Align Technology (NASDAQ: ALGN ) stock has gained 17% over the past month. Given that the market has long rewarded strong financial stocks, we wondered if that was the case in this case. Specifically, we decided to examine Align Technology’s ROE for this article.
ROE, or return on equity, is a useful tool for evaluating how effectively a company is generating a return on investment from its shareholders. In other words, it reveals the company’s success in converting shareholder investment into profit.
Check out our latest analysis for Align Technology
How to calculate return on equity?
Return on equity can be calculated using the following formula:
Return on Equity = Net Profit (from continuing operations) ÷ Shareholders’ Equity
Therefore, according to the above formula, the ROE of Tongmeng Technology is:
14% = $511m ÷ $3.7b (based on trailing 12 months to September 2022).
The “return” is the income the business earned in the last year.
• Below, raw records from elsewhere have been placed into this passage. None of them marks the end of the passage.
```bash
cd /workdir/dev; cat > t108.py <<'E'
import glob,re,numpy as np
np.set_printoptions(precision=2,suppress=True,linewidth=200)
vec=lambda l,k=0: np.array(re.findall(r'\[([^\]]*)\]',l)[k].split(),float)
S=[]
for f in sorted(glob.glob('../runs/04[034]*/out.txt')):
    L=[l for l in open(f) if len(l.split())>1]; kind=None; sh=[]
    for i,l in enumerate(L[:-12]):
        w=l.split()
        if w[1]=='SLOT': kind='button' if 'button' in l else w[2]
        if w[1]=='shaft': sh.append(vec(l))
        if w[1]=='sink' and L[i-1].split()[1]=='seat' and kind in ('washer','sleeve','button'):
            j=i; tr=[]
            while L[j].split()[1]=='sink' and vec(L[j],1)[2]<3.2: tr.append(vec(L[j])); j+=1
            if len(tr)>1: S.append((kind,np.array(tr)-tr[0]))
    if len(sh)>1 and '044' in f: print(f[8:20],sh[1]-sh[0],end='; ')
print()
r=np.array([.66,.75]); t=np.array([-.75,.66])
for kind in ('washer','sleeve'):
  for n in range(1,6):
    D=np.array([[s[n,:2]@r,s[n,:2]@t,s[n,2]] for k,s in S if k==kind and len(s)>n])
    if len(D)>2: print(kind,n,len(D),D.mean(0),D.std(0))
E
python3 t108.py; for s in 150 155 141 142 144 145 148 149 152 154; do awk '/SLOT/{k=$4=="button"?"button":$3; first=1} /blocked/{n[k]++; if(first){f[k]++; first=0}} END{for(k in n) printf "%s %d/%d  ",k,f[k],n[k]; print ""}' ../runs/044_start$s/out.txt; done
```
Therefore, this means that for every $1 invested by shareholders, the company generates $0.14 in profit.
What is the relationship between ROE and earnings growth?
So far, we have learned that ROE measures how efficiently a company generates profits. Based on how much of these profits the company reinvests, or “retains,” and how efficiently it does so, we are able to assess a company’s potential for profitable growth. In general, companies with high return on equity and profit retention have higher growth rates than companies without these attributes, other things being equal.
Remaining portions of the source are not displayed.